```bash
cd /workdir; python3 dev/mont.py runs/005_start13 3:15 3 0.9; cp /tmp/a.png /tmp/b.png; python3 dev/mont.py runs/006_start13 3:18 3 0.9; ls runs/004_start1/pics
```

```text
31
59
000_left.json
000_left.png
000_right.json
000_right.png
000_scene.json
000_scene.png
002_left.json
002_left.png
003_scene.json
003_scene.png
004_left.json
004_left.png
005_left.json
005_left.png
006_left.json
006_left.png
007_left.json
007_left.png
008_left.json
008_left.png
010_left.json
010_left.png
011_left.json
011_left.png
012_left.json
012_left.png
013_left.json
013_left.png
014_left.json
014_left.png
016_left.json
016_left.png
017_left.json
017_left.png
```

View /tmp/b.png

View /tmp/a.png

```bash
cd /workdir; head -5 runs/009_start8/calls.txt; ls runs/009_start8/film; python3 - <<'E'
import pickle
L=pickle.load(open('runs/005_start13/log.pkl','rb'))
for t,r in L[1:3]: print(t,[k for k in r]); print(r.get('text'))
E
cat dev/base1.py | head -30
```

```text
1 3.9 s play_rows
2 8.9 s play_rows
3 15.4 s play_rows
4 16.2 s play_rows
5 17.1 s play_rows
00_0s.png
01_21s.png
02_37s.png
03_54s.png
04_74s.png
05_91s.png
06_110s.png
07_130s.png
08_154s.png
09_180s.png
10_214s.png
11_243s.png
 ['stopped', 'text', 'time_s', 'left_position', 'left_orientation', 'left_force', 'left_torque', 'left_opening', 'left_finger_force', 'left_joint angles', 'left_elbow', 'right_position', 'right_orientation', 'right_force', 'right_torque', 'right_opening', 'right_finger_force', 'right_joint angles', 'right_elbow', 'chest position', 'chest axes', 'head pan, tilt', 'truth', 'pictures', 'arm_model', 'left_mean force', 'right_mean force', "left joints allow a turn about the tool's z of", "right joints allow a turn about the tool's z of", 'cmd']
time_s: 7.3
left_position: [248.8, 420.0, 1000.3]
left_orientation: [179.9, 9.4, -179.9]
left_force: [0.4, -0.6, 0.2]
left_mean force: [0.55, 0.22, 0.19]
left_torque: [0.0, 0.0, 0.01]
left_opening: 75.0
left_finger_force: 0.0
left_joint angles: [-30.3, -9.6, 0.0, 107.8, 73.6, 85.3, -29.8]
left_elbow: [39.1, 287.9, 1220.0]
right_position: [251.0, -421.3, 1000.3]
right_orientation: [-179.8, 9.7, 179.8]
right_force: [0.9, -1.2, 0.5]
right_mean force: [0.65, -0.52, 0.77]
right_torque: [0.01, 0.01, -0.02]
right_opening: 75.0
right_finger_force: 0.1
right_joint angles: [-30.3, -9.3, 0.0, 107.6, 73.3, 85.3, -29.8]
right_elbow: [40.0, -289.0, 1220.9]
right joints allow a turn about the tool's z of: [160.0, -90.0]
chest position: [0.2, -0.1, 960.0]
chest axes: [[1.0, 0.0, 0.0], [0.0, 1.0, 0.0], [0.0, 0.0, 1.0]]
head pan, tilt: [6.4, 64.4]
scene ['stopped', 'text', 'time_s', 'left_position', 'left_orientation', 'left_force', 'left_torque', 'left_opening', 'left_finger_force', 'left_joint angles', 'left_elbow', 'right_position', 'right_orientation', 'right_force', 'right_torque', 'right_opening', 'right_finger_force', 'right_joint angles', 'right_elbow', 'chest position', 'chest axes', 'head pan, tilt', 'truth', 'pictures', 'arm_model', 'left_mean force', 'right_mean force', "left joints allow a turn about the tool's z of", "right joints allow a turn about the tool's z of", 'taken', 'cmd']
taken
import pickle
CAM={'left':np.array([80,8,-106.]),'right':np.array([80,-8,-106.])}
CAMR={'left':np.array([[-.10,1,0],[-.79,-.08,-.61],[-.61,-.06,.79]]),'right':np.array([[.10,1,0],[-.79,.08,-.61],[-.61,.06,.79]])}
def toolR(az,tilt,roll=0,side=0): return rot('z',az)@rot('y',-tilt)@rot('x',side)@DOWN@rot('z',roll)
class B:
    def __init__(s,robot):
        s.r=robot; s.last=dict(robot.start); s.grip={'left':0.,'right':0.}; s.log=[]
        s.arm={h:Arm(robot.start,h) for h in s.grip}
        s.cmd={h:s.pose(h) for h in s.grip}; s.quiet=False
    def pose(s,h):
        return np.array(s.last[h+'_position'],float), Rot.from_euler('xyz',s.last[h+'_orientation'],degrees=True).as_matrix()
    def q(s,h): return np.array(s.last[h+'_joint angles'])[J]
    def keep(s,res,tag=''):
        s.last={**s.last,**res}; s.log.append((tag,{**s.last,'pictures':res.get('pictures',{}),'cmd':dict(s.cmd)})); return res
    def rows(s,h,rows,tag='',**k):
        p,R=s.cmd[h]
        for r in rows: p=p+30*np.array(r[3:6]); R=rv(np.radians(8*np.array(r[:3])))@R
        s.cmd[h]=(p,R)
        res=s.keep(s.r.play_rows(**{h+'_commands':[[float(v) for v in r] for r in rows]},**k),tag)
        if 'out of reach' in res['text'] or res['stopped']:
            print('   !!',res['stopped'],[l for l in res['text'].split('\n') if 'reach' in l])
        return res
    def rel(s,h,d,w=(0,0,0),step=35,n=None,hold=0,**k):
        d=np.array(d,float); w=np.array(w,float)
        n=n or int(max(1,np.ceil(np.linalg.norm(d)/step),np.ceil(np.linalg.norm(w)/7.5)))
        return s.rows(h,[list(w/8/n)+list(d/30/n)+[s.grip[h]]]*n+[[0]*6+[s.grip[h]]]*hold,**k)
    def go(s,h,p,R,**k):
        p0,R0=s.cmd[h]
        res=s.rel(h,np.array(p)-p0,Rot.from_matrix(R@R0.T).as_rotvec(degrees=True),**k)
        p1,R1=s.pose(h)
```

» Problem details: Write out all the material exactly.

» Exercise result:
```bash
cd /workdir; python3 dev/mont.py runs/005_start13 3:15 3 0.9; cp /tmp/a.png /tmp/b.png; python3 dev/mont.py runs/006_start13 3:18 3 0.9; ls runs/004_start1/pics
```

```text
31
59
000_left.json
000_left.png
000_right.json
000_right.png
000_scene.json
000_scene.png
002_left.json
002_left.png
003_scene.json
003_scene.png
004_left.json
004_left.png
005_left.json
005_left.png
006_left.json
006_left.png
007_left.json
007_left.png
008_left.json
008_left.png
010_left.json
010_left.png
011_left.json
011_left.png
012_left.json
012_left.png
013_left.json
013_left.png
014_left.json
014_left.png
016_left.json
016_left.png
017_left.json
017_left.png
```

View /tmp/b.png

View /tmp/a.png

```bash
cd /workdir; head -5 runs/009_start8/calls.txt; ls runs/009_start8/film; python3 - <<'E'
import pickle
L=pickle.load(open('runs/005_start13/log.pkl','rb'))
for t,r in L[1:3]: print(t,[k for k in r]); print(r.get('text'))
E
cat dev/base1.py | head -30
```

```text
1 3.9 s play_rows
2 8.9 s play_rows
3 15.4 s play_rows
4 16.2 s play_rows
5 17.1 s play_rows
00_0s.png
01_21s.png
02_37s.png
03_54s.png
04_74s.png
05_91s.png
06_110s.png
07_130s.png
08_154s.png
09_180s.png
10_214s.png
11_243s.png
 ['stopped', 'text', 'time_s', 'left_position', 'left_orientation', 'left_force', 'left_torque', 'left_opening', 'left_finger_force', 'left_joint angles', 'left_elbow', 'right_position', 'right_orientation', 'right_force', 'right_torque', 'right_opening', 'right_finger_force', 'right_joint angles', 'right_elbow', 'chest position', 'chest axes', 'head pan, tilt', 'truth', 'pictures', 'arm_model', 'left_mean force', 'right_mean force', "left joints allow a turn about the tool's z of", "right joints allow a turn about the tool's z of", 'cmd']
time_s: 7.3
left_position: [248.8, 420.0, 1000.3]
left_orientation: [179.9, 9.4, -179.9]
left_force: [0.4, -0.6, 0.2]
left_mean force: [0.55, 0.22, 0.19]
left_torque: [0.0, 0.0, 0.01]
left_opening: 75.0
left_finger_force: 0.0
left_joint angles: [-30.3, -9.6, 0.0, 107.8, 73.6, 85.3, -29.8]
left_elbow: [39.1, 287.9, 1220.0]
right_position: [251.0, -421.3, 1000.3]
right_orientation: [-179.8, 9.7, 179.8]
right_force: [0.9, -1.2, 0.5]
right_mean force: [0.65, -0.52, 0.77]
right_torque: [0.01, 0.01, -0.02]
right_opening: 75.0
right_finger_force: 0.1
right_joint angles: [-30.3, -9.3, 0.0, 107.6, 73.3, 85.3, -29.8]
right_elbow: [40.0, -289.0, 1220.9]
right joints allow a turn about the tool's z of: [160.0, -90.0]
chest position: [0.2, -0.1, 960.0]
chest axes: [[1.0, 0.0, 0.0], [0.0, 1.0, 0.0], [0.0, 0.0, 1.0]]
head pan, tilt: [6.4, 64.4]
scene ['stopped', 'text', 'time_s', 'left_position', 'left_orientation', 'left_force', 'left_torque', 'left_opening', 'left_finger_force', 'left_joint angles', 'left_elbow', 'right_position', 'right_orientation', 'right_force', 'right_torque', 'right_opening', 'right_finger_force', 'right_joint angles', 'right_elbow', 'chest position', 'chest axes', 'head pan, tilt', 'truth', 'pictures', 'arm_model', 'left_mean force', 'right_mean force', "left joints allow a turn about the tool's z of", "right joints allow a turn about the tool's z of", 'taken', 'cmd']
taken
import pickle
CAM={'left':np.array([80,8,-106.]),'right':np.array([80,-8,-106.])}
CAMR={'left':np.array([[-.10,1,0],[-.79,-.08,-.61],[-.61,-.06,.79]]),'right':np.array([[.10,1,0],[-.79,.08,-.61],[-.61,.06,.79]])}
def toolR(az,tilt,roll=0,side=0): return rot('z',az)@rot('y',-tilt)@rot('x',side)@DOWN@rot('z',roll)
class B:
    def __init__(s,robot):
        s.r=robot; s.last=dict(robot.start); s.grip={'left':0.,'right':0.}; s.log=[]
        s.arm={h:Arm(robot.start,h) for h in s.grip}
        s.cmd={h:s.pose(h) for h in s.grip}; s.quiet=False
    def pose(s,h):
        return np.array(s.last[h+'_position'],float), Rot.from_euler('xyz',s.last[h+'_orientation'],degrees=True).as_matrix()
    def q(s,h): return np.array(s.last[h+'_joint angles'])[J]
    def keep(s,res,tag=''):
        s.last={**s.last,**res}; s.log.append((tag,{**s.last,'pictures':res.get('pictures',{}),'cmd':dict(s.cmd)})); return res
    def rows(s,h,rows,tag='',**k):
        p,R=s.cmd[h]
        for r in rows: p=p+30*np.array(r[3:6]); R=rv(np.radians(8*np.array(r[:3])))@R
        s.cmd[h]=(p,R)
        res=s.keep(s.r.play_rows(**{h+'_commands':[[float(v) for v in r] for r in rows]},**k),tag)
        if 'out of reach' in res['text'] or res['stopped']:
            print('   !!',res['stopped'],[l for l in res['text'].split('\n') if 'reach' in l])
        return res
    def rel(s,h,d,w=(0,0,0),step=35,n=None,hold=0,**k):
        d=np.array(d,float); w=np.array(w,float)
        n=n or int(max(1,np.ceil(np.linalg.norm(d)/step),np.ceil(np.linalg.norm(w)/7.5)))
        return s.rows(h,[list(w/8/n)+list(d/30/n)+[s.grip[h]]]*n+[[0]*6+[s.grip[h]]]*hold,**k)
    def go(s,h,p,R,**k):
        p0,R0=s.cmd[h]
        res=s.rel(h,np.array(p)-p0,Rot.from_matrix(R@R0.T).as_rotvec(degrees=True),**k)
        p1,R1=s.pose(h)
```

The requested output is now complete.